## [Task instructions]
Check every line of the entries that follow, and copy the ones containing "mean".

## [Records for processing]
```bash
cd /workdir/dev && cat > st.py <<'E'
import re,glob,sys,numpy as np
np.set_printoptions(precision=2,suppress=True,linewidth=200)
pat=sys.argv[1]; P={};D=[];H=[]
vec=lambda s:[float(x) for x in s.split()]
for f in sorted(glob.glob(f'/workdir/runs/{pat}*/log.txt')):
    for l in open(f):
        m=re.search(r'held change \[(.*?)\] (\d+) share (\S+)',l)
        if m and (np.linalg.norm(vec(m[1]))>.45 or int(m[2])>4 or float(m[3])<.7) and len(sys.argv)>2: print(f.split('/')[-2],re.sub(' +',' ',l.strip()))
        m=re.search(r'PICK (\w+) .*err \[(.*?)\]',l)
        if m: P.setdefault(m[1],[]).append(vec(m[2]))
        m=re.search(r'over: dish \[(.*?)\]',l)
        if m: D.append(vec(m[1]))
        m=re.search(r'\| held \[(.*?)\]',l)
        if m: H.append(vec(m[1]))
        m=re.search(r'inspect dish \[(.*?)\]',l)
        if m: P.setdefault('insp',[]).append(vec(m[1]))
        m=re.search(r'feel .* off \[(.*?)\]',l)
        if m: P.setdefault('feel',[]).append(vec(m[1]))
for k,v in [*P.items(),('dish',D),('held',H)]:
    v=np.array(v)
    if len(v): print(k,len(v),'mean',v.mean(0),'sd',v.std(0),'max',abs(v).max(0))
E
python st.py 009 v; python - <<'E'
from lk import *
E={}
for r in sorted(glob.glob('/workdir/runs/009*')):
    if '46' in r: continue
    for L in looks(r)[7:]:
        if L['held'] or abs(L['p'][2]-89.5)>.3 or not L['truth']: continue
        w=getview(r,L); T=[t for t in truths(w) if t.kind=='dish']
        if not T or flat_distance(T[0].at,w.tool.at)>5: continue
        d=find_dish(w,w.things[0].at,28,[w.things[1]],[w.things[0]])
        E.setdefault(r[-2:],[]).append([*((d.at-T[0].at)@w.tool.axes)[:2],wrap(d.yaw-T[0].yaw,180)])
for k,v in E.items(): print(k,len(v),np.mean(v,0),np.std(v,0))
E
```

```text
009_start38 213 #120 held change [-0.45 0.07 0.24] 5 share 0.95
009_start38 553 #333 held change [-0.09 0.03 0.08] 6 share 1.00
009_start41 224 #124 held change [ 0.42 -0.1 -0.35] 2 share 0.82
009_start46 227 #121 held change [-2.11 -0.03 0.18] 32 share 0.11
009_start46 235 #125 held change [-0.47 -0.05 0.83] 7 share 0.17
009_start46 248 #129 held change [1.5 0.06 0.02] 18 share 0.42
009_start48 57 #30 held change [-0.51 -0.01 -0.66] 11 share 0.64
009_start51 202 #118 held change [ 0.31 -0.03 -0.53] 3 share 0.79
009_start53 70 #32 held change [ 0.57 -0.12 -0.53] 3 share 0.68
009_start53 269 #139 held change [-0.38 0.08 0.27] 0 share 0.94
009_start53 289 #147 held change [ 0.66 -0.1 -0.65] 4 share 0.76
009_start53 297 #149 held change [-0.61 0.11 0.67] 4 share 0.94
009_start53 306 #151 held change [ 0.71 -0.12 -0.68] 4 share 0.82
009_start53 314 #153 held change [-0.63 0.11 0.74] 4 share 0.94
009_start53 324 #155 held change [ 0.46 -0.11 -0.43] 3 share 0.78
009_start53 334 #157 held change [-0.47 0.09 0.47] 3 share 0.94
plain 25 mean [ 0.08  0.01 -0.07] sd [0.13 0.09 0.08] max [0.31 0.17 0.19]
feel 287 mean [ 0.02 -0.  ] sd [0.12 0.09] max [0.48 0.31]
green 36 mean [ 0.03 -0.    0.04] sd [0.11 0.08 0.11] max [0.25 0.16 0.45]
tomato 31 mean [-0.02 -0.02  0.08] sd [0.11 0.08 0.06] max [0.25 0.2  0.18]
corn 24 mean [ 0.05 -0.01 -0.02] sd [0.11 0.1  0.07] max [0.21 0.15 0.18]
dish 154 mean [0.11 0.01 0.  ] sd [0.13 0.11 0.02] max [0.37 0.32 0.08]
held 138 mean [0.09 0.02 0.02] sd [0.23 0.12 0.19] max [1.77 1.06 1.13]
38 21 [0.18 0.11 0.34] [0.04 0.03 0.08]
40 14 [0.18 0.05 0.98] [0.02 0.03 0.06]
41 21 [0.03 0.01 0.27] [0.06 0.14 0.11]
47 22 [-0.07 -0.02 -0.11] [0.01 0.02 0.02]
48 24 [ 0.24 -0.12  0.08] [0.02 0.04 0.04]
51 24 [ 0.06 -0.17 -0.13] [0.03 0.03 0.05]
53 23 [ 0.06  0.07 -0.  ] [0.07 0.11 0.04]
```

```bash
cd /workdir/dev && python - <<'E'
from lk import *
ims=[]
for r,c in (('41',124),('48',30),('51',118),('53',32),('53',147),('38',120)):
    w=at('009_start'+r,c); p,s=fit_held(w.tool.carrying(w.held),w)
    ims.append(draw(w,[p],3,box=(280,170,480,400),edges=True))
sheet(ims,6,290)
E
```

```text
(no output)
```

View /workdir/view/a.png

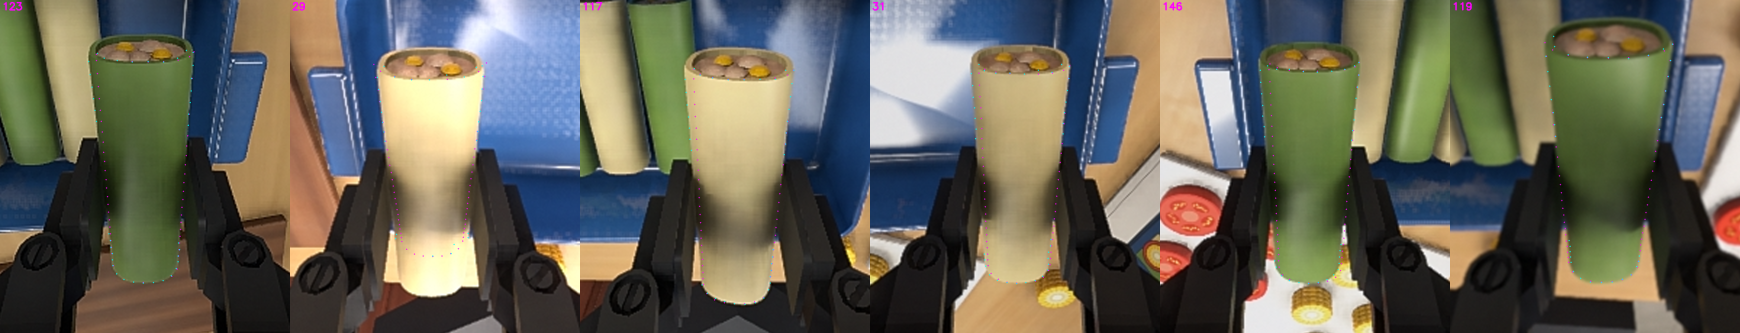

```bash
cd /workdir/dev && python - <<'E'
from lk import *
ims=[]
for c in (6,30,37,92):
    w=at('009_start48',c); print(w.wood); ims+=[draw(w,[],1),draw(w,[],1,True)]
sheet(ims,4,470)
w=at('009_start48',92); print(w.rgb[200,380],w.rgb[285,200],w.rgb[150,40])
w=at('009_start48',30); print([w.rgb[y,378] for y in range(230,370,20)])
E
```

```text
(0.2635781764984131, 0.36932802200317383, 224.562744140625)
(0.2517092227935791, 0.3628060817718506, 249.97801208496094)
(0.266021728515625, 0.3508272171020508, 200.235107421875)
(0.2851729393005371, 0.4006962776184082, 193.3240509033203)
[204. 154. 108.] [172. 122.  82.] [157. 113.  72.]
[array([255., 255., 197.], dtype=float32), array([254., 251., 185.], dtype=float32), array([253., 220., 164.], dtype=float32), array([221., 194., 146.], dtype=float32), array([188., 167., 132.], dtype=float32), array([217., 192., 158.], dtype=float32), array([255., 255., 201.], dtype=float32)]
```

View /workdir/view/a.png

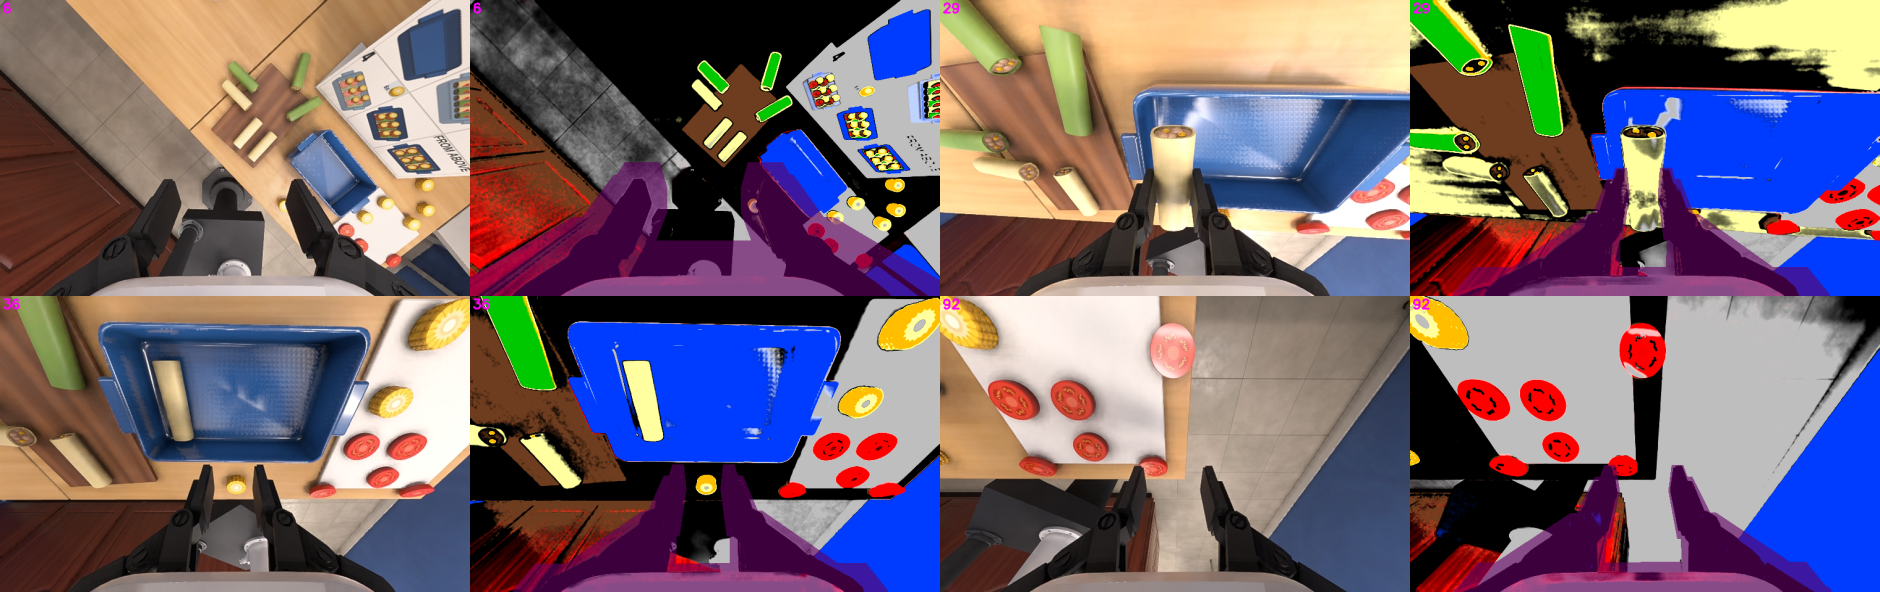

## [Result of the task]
    if len(v): print(k,len(v),'mean',v.mean(0),'sd',v.std(0),'max',abs(v).max(0))
for k,v in E.items(): print(k,len(v),np.mean(v,0),np.std(v,0))
plain 25 mean [ 0.08  0.01 -0.07] sd [0.13 0.09 0.08] max [0.31 0.17 0.19]
feel 287 mean [ 0.02 -0.  ] sd [0.12 0.09] max [0.48 0.31]
green 36 mean [ 0.03 -0.    0.04] sd [0.11 0.08 0.11] max [0.25 0.16 0.45]
tomato 31 mean [-0.02 -0.02  0.08] sd [0.11 0.08 0.06] max [0.25 0.2  0.18]
corn 24 mean [ 0.05 -0.01 -0.02] sd [0.11 0.1  0.07] max [0.21 0.15 0.18]
dish 154 mean [0.11 0.01 0.  ] sd [0.13 0.11 0.02] max [0.37 0.32 0.08]
held 138 mean [0.09 0.02 0.02] sd [0.23 0.12 0.19] max [1.77 1.06 1.13]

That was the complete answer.